But with a bit of effort, and three million litres of water a day, the desert can be made to bloom.

The Egyptian government plans to make the area a national centre for the game and where there are now three golf courses in the area around the resort of Madinat Makadi, there should be around nine in two year’s time.

As a golf virgin, I am grateful we have pro-golfer Gamal to demonstrate the basics, which he does with patience and a touch of sternness which stems from his obvious passion for the game.

It turns out I’m really bad at it, but that doesn’t matter because it leaves plenty of time to sit by the pool in the baking January sun and read up on the treasures that lie in wait in the second part of the trip taking us to the city of Luxor, built on the site of the Ancient Egyptian site of Thebes on the banks of the Nile.

Just knowing that there are still undiscovered tombs which could be brimming with Tutankhamun-style treasures – such as that of Cleopatra or the Pharoah Ramses VIII or – is enough to bring the grave-robbing spirit out in me. Arriving in Luxor, it’s easy to feel overwhelmed by the vast imposing complexes at Karnak and Luxor built by this mysterious civilisation over the 3,000 years they thrived on the banks of the Nile.

But our friendly Egyptologist, Abdul, is just the type of guide you need to bring the silent stone Pharaohs and mysterious carved alabaster blocks to life. He is also a big fan of British sitcoms, and the conversation is littered with the phrase “lovely-jubbly,” which doesn’t seem out of place alongside his frequent use of the Arabic phrase “Inshallah,” meaning “God willing,” when referring to any event likely to take place in the future.

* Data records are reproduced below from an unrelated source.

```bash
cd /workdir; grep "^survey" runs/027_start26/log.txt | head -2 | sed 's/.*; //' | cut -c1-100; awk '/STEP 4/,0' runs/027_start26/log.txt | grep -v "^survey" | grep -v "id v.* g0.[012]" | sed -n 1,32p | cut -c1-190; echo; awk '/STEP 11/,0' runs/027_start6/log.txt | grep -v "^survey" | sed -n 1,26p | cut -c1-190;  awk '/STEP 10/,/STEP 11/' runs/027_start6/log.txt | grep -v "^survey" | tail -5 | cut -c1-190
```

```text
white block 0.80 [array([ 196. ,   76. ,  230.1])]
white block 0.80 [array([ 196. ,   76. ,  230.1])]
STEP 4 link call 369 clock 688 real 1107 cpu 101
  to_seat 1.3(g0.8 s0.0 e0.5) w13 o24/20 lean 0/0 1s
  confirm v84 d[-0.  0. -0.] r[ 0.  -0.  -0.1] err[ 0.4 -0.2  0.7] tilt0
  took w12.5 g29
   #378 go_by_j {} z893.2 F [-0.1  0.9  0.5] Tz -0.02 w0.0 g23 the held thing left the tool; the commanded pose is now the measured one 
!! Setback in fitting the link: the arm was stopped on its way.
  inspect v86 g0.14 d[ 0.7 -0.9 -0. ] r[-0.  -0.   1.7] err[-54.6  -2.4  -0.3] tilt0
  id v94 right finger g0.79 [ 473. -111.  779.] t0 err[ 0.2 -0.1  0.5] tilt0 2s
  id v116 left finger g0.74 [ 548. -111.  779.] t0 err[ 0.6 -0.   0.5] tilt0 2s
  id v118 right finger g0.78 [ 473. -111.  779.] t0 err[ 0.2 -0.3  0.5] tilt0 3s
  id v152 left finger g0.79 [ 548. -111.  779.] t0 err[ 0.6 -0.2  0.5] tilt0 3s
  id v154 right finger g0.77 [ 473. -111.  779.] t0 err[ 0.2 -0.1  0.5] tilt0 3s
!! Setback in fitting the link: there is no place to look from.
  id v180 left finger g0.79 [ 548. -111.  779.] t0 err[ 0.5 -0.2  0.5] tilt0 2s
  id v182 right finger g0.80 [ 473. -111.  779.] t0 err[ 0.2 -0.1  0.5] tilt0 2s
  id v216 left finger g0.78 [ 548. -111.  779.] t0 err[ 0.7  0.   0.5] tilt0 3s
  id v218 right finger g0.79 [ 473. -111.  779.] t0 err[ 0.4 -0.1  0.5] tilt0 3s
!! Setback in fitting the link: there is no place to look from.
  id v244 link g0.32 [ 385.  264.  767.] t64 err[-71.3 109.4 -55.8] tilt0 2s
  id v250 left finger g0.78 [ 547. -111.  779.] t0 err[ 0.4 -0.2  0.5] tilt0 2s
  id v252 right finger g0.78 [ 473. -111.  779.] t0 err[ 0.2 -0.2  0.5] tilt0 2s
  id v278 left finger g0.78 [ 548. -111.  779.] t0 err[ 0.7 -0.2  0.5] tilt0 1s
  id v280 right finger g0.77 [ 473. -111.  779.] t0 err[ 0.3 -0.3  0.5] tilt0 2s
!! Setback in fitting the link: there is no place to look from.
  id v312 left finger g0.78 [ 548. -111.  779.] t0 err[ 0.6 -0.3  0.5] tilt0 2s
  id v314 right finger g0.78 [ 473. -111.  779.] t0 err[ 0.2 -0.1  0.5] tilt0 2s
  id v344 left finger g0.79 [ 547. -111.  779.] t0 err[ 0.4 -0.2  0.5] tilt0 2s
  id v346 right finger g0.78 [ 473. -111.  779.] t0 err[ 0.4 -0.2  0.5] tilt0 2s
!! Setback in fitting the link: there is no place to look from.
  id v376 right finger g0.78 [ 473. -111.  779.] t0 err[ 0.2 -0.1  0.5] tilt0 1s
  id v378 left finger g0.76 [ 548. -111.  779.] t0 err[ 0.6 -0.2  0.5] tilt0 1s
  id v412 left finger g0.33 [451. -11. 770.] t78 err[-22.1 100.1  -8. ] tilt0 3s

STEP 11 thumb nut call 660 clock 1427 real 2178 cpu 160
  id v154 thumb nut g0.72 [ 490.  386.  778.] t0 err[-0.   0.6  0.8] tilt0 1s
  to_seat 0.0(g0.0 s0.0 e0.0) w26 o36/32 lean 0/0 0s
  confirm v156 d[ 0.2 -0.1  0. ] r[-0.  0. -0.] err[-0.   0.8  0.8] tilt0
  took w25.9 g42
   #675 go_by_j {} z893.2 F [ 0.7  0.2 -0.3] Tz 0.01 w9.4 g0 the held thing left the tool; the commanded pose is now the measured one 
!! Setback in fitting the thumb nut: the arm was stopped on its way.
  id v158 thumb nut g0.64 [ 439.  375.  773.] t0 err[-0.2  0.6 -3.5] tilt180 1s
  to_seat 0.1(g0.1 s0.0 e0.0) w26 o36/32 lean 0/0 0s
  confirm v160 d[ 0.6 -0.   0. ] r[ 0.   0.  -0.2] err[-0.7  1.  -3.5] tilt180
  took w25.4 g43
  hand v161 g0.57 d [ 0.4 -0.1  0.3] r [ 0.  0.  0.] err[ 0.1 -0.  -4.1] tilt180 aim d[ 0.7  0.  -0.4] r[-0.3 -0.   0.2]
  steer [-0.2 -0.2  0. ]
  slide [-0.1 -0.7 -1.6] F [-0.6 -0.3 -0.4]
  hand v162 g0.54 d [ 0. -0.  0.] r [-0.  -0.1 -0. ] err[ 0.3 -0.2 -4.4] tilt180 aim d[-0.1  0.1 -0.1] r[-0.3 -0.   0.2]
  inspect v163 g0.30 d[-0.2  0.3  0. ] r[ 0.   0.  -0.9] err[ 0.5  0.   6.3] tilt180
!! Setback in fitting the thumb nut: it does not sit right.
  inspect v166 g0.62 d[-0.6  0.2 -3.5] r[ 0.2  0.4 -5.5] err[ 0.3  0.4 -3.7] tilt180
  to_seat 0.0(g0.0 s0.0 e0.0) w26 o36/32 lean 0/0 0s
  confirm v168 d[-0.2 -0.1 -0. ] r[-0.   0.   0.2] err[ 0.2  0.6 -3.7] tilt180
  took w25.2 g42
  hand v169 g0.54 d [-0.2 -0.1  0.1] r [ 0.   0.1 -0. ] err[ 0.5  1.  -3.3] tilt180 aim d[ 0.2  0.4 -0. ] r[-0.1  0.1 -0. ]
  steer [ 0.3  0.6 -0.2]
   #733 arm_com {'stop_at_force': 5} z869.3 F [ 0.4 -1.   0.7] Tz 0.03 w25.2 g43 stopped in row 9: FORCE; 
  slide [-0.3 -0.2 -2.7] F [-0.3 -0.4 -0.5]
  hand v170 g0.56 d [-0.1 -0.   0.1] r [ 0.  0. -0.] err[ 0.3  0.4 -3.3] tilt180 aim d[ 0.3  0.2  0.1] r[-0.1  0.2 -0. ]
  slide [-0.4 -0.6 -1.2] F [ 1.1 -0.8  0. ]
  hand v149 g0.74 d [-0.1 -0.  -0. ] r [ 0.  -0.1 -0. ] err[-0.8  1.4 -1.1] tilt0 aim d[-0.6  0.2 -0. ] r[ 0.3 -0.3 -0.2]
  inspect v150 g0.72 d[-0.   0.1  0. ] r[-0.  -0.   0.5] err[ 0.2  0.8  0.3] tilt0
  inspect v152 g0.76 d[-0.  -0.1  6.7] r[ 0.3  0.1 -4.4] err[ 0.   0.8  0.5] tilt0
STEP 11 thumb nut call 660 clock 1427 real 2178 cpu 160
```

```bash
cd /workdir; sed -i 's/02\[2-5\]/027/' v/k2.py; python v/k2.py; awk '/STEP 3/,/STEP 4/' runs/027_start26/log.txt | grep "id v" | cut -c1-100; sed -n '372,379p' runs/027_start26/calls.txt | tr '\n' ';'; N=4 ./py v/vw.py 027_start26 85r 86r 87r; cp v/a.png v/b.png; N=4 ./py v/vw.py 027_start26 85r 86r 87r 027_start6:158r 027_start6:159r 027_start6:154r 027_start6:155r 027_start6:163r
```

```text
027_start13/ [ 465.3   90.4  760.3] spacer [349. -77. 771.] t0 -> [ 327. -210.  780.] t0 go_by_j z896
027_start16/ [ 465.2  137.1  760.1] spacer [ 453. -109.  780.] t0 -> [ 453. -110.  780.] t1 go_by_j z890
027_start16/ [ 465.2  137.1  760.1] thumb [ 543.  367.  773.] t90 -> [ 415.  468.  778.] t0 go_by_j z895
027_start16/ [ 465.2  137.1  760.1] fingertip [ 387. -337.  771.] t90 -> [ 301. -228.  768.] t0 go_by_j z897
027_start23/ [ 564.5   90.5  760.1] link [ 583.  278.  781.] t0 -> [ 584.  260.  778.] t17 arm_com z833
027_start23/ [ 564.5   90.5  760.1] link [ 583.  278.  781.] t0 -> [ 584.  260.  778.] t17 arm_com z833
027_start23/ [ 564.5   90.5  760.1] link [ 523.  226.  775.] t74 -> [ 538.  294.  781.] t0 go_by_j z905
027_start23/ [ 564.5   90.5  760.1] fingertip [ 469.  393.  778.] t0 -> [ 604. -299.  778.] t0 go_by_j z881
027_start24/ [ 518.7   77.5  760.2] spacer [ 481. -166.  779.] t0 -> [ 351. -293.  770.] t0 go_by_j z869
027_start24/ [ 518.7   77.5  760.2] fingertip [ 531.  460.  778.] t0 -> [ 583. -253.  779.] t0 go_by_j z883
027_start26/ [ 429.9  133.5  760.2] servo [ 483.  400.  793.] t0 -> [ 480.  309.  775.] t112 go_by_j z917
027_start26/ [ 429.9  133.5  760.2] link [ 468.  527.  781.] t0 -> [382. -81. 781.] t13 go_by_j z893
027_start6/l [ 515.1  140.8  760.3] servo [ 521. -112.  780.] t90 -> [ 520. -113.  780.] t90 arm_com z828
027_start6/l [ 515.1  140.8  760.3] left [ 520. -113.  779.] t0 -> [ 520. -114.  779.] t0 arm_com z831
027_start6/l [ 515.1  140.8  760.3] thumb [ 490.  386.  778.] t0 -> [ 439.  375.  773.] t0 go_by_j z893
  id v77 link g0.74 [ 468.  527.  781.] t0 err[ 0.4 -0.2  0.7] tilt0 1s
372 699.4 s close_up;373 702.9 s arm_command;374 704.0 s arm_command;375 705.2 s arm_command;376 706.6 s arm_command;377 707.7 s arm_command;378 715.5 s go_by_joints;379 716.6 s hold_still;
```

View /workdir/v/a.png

Sometimes it’s the small details of history that jump out at you, like the still-vivid colours on the ceilings of tombs in the Valley of the Kings – 3,000-year-old paint which Dulux would be hard-pressed to compete with.

Or the love story between Ramses II and his beloved Queen Nefertari, lying in the Valley of the Queens with love poems penned by the Pharoah inscribed on the walls of her burial chamber.

For a change of tempo after the dusty temples and tombs we venture into Luxor souk just as the afternoon sun is fading and the wailing sound of the Mezzuin is calling the faithful to prayer.

We were warned by Abdul to be firm but polite with the market traders who have the reputation of sticking to tourists like bees on honey. Shop signs proclaiming they are “hassle-free” establishments don’t exactly reinforce the idea that this will be a relaxing experience.

A camel basks in the sun on the beach at Madinat Makadi.

But although the souk is mainly for tourists, with stalls brimming with alabaster knick-knacks and gift packs of golden and red saffron, bartering with the traders is huge fun.

Shopping becomes much more than a transaction – it turns into a lively battle of wits as you try to second-guess your opponent in the hope of reaching a happy compromise and, hopefully, coming away with something you actually want.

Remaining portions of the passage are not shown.